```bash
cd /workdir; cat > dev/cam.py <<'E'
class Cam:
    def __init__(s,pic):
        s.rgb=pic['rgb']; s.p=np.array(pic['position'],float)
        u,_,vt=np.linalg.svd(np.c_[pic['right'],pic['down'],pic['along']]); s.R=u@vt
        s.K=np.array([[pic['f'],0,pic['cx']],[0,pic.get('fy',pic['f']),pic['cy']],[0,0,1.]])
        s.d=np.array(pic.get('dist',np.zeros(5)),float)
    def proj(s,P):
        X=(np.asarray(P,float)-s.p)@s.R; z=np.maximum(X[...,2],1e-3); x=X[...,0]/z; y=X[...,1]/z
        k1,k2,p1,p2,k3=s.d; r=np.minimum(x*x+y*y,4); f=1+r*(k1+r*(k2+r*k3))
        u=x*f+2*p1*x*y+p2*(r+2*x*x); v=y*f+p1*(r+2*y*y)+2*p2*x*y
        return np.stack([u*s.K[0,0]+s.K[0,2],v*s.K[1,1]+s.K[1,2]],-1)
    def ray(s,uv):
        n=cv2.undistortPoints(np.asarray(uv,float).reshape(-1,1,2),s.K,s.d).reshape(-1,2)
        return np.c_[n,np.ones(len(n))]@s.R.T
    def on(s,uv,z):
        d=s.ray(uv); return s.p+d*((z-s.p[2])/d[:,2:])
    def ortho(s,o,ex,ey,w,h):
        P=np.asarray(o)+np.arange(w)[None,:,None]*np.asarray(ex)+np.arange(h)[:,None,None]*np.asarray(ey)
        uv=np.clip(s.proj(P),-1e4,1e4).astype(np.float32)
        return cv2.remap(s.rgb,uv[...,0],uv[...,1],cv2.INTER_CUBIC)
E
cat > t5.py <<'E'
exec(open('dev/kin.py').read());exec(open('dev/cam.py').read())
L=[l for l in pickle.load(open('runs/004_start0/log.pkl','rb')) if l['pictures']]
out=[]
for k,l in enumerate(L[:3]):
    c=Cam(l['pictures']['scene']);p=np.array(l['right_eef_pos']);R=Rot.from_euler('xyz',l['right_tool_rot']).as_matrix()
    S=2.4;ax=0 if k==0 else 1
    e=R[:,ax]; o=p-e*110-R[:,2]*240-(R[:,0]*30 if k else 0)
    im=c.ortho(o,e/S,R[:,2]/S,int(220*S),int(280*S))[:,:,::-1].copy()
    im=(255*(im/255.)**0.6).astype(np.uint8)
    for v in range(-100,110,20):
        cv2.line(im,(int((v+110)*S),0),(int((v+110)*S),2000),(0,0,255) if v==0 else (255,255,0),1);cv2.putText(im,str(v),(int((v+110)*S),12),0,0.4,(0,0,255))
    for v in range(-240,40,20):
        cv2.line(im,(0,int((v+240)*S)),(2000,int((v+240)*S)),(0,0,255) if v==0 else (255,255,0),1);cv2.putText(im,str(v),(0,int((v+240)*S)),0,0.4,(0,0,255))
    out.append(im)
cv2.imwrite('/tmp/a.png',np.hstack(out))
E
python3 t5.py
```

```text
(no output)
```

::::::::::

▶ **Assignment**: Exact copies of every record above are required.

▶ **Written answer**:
```bash
cd /workdir; cat > dev/cam.py <<'E'
class Cam:
    def __init__(s,pic):
        s.rgb=pic['rgb']; s.p=np.array(pic['position'],float)
        u,_,vt=np.linalg.svd(np.c_[pic['right'],pic['down'],pic['along']]); s.R=u@vt
        s.K=np.array([[pic['f'],0,pic['cx']],[0,pic.get('fy',pic['f']),pic['cy']],[0,0,1.]])
        s.d=np.array(pic.get('dist',np.zeros(5)),float)
    def proj(s,P):
        X=(np.asarray(P,float)-s.p)@s.R; z=np.maximum(X[...,2],1e-3); x=X[...,0]/z; y=X[...,1]/z
        k1,k2,p1,p2,k3=s.d; r=np.minimum(x*x+y*y,4); f=1+r*(k1+r*(k2+r*k3))
        u=x*f+2*p1*x*y+p2*(r+2*x*x); v=y*f+p1*(r+2*y*y)+2*p2*x*y
        return np.stack([u*s.K[0,0]+s.K[0,2],v*s.K[1,1]+s.K[1,2]],-1)
    def ray(s,uv):
        n=cv2.undistortPoints(np.asarray(uv,float).reshape(-1,1,2),s.K,s.d).reshape(-1,2)
        return np.c_[n,np.ones(len(n))]@s.R.T
    def on(s,uv,z):
        d=s.ray(uv); return s.p+d*((z-s.p[2])/d[:,2:])
    def ortho(s,o,ex,ey,w,h):
        P=np.asarray(o)+np.arange(w)[None,:,None]*np.asarray(ex)+np.arange(h)[:,None,None]*np.asarray(ey)
        uv=np.clip(s.proj(P),-1e4,1e4).astype(np.float32)
        return cv2.remap(s.rgb,uv[...,0],uv[...,1],cv2.INTER_CUBIC)
E
cat > t5.py <<'E'
exec(open('dev/kin.py').read());exec(open('dev/cam.py').read())
L=[l for l in pickle.load(open('runs/004_start0/log.pkl','rb')) if l['pictures']]
out=[]
for k,l in enumerate(L[:3]):
    c=Cam(l['pictures']['scene']);p=np.array(l['right_eef_pos']);R=Rot.from_euler('xyz',l['right_tool_rot']).as_matrix()
    S=2.4;ax=0 if k==0 else 1
    e=R[:,ax]; o=p-e*110-R[:,2]*240-(R[:,0]*30 if k else 0)
    im=c.ortho(o,e/S,R[:,2]/S,int(220*S),int(280*S))[:,:,::-1].copy()
    im=(255*(im/255.)**0.6).astype(np.uint8)
    for v in range(-100,110,20):
        cv2.line(im,(int((v+110)*S),0),(int((v+110)*S),2000),(0,0,255) if v==0 else (255,255,0),1);cv2.putText(im,str(v),(int((v+110)*S),12),0,0.4,(0,0,255))
    for v in range(-240,40,20):
        cv2.line(im,(0,int((v+240)*S)),(2000,int((v+240)*S)),(0,0,255) if v==0 else (255,255,0),1);cv2.putText(im,str(v),(0,int((v+240)*S)),0,0.4,(0,0,255))
    out.append(im)
cv2.imwrite('/tmp/a.png',np.hstack(out))
E
python3 t5.py
```

```text
(no output)
```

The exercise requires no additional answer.